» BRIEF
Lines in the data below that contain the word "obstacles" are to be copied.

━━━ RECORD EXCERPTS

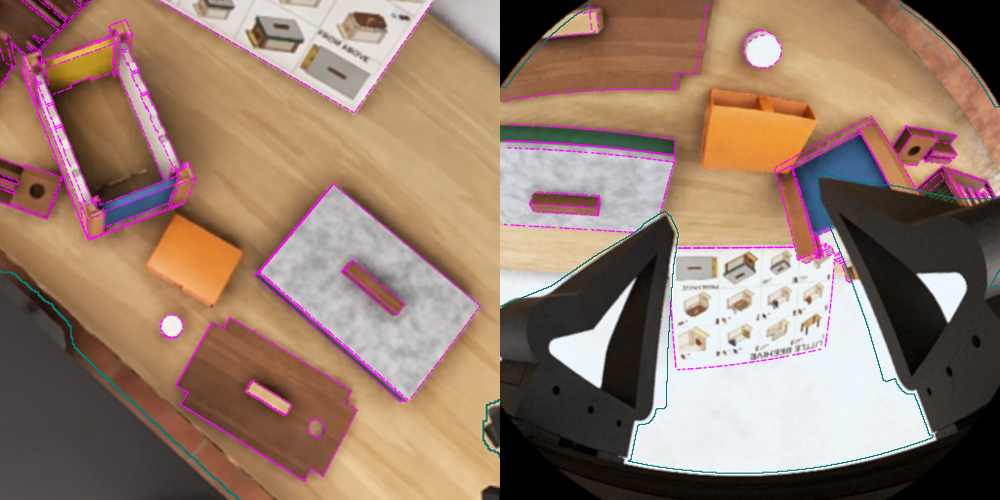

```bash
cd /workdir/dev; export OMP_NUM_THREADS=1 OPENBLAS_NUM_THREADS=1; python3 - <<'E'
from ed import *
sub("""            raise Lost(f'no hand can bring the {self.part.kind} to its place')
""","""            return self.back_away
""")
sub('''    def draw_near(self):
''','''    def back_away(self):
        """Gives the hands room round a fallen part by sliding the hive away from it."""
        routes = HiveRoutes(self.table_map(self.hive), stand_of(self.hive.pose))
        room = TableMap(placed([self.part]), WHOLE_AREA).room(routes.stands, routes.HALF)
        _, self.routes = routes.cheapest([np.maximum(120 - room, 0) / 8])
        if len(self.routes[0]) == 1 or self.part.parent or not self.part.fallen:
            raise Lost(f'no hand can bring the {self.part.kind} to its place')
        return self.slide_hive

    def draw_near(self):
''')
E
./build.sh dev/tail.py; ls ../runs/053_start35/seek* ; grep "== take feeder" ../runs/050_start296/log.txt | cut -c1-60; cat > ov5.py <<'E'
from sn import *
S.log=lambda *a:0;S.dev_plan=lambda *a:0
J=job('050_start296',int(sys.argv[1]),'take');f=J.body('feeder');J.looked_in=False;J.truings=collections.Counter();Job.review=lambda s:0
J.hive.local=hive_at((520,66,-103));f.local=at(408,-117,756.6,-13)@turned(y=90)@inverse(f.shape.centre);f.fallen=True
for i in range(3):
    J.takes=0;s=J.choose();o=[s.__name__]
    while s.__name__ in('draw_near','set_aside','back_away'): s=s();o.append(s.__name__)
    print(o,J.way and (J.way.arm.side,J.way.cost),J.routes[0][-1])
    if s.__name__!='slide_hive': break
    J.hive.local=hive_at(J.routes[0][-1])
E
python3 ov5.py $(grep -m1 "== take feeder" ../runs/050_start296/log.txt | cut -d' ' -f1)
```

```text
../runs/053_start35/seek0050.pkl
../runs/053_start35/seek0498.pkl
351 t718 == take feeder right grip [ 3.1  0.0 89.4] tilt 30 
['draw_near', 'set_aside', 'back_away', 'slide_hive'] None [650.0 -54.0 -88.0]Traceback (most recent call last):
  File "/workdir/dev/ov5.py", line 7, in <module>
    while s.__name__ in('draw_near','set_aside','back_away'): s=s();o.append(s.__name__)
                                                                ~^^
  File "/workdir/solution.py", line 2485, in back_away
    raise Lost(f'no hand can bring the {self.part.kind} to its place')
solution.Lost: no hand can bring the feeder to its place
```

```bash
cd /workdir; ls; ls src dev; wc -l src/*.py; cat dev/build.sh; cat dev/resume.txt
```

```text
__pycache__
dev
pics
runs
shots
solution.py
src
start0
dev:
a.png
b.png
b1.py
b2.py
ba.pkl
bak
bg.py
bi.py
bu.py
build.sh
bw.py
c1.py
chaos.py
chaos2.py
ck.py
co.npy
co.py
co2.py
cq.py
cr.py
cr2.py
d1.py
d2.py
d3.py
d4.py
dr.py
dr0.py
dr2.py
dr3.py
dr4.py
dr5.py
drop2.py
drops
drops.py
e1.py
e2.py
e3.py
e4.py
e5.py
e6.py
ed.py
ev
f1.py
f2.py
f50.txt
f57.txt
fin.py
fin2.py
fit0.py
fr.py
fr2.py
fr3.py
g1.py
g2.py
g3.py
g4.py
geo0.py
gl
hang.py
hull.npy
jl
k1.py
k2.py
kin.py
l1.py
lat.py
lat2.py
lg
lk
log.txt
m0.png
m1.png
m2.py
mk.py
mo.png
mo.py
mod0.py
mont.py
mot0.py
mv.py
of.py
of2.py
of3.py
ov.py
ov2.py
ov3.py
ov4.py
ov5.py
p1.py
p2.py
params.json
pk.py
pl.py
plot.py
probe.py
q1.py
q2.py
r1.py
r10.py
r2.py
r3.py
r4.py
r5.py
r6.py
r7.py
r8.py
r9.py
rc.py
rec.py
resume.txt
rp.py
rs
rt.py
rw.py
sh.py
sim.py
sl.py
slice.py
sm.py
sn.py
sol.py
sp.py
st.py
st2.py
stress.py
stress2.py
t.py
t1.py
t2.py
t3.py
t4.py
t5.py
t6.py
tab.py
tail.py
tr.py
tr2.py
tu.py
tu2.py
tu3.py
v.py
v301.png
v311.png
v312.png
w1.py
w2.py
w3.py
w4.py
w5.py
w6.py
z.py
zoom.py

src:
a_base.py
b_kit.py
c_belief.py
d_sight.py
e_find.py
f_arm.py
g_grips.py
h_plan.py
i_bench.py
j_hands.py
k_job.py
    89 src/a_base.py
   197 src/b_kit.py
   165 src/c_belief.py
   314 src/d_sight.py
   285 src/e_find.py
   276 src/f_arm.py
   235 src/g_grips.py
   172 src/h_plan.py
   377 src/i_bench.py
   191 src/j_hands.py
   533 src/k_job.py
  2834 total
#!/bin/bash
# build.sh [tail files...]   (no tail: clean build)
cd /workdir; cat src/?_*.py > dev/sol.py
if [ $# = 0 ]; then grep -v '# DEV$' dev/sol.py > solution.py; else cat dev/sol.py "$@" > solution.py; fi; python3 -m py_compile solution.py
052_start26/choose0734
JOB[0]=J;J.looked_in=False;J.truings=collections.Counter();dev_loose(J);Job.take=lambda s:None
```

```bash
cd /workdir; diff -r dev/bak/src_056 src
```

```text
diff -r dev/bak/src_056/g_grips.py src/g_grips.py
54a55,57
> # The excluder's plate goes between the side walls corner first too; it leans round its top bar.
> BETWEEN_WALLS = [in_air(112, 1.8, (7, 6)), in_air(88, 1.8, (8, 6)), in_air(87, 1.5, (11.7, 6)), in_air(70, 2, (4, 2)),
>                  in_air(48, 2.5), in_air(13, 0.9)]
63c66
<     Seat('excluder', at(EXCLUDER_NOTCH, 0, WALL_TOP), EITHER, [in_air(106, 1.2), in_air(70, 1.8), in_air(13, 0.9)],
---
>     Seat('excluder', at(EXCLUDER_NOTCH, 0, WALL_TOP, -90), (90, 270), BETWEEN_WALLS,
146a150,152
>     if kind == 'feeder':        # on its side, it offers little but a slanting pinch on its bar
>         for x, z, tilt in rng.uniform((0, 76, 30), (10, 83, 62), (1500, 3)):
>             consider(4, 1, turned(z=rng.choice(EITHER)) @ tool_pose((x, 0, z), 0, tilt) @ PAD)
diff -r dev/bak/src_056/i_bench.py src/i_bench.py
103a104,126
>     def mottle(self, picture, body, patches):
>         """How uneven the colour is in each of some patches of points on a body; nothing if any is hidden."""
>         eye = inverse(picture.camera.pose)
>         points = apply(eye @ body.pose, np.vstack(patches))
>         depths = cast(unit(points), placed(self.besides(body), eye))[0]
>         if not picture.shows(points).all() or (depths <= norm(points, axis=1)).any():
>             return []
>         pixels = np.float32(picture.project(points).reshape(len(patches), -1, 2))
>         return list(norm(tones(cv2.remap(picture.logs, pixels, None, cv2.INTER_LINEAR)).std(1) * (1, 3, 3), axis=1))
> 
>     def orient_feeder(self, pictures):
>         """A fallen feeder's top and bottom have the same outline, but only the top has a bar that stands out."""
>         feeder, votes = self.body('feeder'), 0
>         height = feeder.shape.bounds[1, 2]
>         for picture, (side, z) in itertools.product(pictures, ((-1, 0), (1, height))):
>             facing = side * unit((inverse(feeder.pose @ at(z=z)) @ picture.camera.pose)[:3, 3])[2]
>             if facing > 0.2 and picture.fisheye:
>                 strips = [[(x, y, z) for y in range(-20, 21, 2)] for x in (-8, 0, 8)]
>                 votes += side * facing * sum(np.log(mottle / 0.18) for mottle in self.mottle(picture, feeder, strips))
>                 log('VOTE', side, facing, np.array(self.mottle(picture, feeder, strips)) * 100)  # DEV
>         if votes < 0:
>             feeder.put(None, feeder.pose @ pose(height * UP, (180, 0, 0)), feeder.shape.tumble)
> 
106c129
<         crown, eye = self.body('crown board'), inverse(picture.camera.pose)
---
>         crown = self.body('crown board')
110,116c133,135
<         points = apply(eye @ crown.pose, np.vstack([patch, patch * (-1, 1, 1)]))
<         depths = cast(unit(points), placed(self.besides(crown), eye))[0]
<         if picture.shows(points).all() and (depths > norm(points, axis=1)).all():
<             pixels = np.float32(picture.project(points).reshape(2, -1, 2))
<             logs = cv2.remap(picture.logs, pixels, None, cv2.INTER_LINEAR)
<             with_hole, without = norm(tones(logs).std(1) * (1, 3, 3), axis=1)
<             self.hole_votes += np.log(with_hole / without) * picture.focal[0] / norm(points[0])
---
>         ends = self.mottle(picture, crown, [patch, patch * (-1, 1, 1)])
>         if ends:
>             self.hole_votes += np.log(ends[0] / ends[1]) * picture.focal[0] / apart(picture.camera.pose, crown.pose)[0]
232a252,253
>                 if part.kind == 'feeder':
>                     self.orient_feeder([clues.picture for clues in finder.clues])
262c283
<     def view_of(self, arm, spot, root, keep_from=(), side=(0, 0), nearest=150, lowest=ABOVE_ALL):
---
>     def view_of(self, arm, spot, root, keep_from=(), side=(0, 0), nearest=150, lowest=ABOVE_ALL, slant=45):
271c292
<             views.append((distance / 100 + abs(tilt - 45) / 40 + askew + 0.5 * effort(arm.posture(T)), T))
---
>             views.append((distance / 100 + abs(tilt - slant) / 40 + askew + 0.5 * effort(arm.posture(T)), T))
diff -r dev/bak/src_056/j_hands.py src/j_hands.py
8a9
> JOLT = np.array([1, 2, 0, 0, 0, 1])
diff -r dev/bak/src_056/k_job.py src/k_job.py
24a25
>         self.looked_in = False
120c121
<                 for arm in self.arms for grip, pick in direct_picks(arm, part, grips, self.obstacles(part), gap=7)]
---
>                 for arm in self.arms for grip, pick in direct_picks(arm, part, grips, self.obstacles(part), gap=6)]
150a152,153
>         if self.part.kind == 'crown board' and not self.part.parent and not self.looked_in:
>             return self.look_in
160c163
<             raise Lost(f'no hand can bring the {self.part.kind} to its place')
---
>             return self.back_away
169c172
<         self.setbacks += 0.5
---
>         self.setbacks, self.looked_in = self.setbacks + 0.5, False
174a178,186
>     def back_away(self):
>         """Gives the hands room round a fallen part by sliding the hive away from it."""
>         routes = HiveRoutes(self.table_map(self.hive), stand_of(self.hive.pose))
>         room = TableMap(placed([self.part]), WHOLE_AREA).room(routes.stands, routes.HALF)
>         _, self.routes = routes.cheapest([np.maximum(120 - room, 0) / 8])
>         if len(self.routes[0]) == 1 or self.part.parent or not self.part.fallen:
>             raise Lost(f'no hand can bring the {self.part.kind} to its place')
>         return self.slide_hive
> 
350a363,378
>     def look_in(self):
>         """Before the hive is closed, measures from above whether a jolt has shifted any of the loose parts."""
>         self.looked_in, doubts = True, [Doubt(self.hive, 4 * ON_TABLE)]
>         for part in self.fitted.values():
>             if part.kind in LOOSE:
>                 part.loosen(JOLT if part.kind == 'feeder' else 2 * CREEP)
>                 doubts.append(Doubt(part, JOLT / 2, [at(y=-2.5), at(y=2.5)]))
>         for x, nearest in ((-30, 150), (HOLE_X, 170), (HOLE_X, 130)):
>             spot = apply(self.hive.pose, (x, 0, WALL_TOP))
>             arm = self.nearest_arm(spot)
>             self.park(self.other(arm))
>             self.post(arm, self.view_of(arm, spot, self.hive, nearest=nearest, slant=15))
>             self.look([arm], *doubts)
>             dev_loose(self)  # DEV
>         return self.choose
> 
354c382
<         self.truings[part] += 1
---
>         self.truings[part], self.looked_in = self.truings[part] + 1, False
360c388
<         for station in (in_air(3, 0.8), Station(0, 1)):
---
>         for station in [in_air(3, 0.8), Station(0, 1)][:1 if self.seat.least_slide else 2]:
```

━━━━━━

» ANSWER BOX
<                 for arm in self.arms for grip, pick in direct_picks(arm, part, grips, self.obstacles(part), gap=7)]
>                 for arm in self.arms for grip, pick in direct_picks(arm, part, grips, self.obstacles(part), gap=6)]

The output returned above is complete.